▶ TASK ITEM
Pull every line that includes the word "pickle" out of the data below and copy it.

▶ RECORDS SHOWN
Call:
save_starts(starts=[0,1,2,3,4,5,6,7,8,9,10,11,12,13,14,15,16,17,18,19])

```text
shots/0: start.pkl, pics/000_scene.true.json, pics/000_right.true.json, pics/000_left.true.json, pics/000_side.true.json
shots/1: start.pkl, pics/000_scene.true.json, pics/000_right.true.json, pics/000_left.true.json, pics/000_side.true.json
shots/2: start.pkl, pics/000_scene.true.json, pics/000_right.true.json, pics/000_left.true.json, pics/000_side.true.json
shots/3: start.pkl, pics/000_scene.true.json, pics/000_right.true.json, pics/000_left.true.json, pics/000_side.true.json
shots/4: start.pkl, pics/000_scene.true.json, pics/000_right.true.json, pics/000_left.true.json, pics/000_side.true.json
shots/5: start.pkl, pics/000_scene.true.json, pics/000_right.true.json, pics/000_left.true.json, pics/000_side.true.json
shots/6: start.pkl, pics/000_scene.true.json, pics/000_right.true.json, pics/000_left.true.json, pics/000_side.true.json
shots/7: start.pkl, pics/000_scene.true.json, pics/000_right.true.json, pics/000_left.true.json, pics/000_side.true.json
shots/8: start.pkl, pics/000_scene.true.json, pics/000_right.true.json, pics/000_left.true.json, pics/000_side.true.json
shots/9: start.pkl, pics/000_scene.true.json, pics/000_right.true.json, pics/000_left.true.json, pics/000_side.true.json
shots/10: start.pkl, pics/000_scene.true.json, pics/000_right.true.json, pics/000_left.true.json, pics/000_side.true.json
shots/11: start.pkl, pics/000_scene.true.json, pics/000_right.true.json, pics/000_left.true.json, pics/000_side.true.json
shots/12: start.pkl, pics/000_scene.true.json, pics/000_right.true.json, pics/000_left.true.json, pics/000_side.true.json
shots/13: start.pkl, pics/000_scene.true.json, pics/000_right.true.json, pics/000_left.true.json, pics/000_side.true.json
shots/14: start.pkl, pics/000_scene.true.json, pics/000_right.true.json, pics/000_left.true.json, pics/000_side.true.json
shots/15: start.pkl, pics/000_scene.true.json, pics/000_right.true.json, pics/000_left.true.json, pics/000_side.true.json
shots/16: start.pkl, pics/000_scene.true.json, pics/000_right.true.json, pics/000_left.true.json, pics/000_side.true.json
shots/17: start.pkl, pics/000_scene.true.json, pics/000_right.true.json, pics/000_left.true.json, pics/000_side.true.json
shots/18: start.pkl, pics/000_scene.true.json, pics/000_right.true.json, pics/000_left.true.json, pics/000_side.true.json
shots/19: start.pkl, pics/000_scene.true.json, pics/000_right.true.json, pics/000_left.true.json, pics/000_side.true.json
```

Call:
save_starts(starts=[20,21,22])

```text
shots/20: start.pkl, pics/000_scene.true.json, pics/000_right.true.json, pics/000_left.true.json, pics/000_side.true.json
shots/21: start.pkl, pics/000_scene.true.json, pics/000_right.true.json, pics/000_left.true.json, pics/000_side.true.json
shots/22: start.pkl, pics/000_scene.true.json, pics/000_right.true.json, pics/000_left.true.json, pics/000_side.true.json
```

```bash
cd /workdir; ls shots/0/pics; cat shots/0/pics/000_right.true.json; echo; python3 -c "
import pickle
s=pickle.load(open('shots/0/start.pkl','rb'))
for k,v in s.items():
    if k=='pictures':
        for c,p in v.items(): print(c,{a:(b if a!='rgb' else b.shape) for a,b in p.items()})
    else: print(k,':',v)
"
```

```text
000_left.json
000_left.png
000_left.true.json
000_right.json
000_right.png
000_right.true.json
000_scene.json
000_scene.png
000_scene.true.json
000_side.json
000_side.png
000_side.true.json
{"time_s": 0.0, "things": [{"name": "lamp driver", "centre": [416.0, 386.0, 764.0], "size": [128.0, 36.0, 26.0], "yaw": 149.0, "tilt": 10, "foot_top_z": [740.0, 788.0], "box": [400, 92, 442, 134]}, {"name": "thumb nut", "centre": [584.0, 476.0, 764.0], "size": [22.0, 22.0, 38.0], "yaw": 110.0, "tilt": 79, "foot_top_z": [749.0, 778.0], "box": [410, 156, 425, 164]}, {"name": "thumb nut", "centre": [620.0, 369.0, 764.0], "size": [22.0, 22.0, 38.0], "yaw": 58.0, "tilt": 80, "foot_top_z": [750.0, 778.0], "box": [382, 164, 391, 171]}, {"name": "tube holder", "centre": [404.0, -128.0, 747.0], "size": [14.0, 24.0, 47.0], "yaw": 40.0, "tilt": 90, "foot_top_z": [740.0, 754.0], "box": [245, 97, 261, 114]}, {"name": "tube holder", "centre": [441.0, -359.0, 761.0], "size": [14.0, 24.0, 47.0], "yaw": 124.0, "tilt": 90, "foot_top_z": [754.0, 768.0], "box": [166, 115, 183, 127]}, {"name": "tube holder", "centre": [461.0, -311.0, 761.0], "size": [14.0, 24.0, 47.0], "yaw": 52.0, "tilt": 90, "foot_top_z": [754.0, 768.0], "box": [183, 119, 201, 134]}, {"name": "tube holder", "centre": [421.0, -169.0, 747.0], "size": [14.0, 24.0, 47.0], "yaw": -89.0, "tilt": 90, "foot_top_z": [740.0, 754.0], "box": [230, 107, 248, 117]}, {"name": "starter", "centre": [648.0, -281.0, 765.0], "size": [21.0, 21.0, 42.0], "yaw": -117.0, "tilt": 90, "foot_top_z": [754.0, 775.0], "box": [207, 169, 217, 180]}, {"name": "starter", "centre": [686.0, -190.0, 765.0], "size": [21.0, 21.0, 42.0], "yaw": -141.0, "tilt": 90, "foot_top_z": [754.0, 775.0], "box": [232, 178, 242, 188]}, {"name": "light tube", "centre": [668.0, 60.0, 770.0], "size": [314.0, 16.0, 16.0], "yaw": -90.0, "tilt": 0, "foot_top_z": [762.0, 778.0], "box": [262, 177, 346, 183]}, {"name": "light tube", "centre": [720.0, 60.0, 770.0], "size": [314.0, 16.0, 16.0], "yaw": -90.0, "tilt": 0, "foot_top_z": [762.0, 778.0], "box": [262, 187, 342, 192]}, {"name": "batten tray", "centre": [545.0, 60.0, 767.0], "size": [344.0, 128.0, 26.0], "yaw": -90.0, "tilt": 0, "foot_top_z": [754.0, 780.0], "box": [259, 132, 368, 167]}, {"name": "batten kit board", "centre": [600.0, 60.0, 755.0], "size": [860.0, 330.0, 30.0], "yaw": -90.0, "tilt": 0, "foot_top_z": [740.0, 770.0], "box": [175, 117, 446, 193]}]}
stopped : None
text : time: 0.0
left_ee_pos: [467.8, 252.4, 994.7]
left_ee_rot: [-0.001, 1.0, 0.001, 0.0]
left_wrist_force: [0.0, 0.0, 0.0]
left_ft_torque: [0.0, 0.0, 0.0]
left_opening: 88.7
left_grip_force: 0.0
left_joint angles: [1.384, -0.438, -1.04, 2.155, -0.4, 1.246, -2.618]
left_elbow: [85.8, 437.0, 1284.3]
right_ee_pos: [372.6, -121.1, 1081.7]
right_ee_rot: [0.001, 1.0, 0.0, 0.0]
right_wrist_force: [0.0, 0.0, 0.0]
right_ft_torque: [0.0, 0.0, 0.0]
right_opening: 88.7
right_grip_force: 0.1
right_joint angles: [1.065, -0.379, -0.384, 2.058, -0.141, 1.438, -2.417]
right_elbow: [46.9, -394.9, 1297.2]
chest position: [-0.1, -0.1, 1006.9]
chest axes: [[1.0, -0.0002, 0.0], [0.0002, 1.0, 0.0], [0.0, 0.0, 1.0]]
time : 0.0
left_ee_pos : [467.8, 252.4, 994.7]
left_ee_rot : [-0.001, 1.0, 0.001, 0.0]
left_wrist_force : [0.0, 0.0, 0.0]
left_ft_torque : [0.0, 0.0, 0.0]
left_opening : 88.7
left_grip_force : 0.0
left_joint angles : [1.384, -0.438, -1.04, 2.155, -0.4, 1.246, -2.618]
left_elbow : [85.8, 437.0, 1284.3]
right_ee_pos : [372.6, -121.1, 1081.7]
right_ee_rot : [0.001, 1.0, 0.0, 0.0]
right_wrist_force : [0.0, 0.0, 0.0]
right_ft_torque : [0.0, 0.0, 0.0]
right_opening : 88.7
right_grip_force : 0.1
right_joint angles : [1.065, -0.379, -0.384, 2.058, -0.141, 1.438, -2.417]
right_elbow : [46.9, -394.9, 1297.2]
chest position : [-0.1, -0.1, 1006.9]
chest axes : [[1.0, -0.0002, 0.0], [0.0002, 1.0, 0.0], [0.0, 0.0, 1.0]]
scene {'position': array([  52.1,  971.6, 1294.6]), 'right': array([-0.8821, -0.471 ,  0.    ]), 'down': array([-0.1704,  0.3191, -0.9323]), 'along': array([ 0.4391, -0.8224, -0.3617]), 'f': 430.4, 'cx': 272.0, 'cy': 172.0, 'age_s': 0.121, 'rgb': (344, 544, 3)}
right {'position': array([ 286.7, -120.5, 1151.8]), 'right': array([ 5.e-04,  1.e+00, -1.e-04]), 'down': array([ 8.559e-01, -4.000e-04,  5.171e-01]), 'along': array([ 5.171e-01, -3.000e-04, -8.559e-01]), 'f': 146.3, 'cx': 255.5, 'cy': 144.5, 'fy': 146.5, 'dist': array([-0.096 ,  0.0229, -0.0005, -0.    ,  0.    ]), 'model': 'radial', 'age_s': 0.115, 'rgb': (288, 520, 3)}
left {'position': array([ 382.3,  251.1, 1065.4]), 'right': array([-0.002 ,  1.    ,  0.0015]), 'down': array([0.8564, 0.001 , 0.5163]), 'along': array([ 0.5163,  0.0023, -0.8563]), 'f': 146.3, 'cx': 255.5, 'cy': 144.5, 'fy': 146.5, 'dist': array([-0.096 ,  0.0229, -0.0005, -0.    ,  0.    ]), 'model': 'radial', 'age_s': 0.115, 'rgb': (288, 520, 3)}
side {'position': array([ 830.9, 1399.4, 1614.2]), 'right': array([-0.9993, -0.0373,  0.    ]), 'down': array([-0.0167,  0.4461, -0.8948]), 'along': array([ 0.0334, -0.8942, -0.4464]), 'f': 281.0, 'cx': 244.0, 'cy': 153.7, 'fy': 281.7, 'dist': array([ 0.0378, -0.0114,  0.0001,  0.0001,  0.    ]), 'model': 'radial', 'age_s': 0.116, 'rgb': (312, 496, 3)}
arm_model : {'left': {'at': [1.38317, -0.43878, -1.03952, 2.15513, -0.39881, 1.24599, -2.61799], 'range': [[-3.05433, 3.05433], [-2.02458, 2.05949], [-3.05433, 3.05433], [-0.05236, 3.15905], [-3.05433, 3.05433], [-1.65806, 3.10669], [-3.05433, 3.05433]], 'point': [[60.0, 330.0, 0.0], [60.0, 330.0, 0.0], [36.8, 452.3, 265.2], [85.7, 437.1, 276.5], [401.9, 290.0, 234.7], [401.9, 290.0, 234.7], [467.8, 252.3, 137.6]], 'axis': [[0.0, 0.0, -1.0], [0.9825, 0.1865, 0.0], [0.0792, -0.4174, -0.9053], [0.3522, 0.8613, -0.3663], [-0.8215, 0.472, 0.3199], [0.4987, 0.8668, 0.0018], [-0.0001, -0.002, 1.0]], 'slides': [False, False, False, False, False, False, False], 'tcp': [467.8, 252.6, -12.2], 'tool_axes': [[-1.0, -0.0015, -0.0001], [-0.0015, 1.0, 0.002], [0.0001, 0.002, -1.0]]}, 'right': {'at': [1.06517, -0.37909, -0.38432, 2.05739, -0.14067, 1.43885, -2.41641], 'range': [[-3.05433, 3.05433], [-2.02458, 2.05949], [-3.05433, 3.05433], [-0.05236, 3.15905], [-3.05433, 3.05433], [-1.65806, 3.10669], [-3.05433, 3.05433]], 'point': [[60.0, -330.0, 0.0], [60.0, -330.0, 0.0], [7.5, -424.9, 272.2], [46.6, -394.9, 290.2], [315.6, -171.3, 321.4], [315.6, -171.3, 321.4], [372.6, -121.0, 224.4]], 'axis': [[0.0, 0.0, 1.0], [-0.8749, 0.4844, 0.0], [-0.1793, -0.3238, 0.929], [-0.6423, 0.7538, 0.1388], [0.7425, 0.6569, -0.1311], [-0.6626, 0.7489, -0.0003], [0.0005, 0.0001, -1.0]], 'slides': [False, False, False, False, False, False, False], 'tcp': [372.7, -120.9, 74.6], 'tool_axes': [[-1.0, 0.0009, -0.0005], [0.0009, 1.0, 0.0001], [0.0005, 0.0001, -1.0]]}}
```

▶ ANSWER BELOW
import pickle
s=pickle.load(open('shots/0/start.pkl','rb'))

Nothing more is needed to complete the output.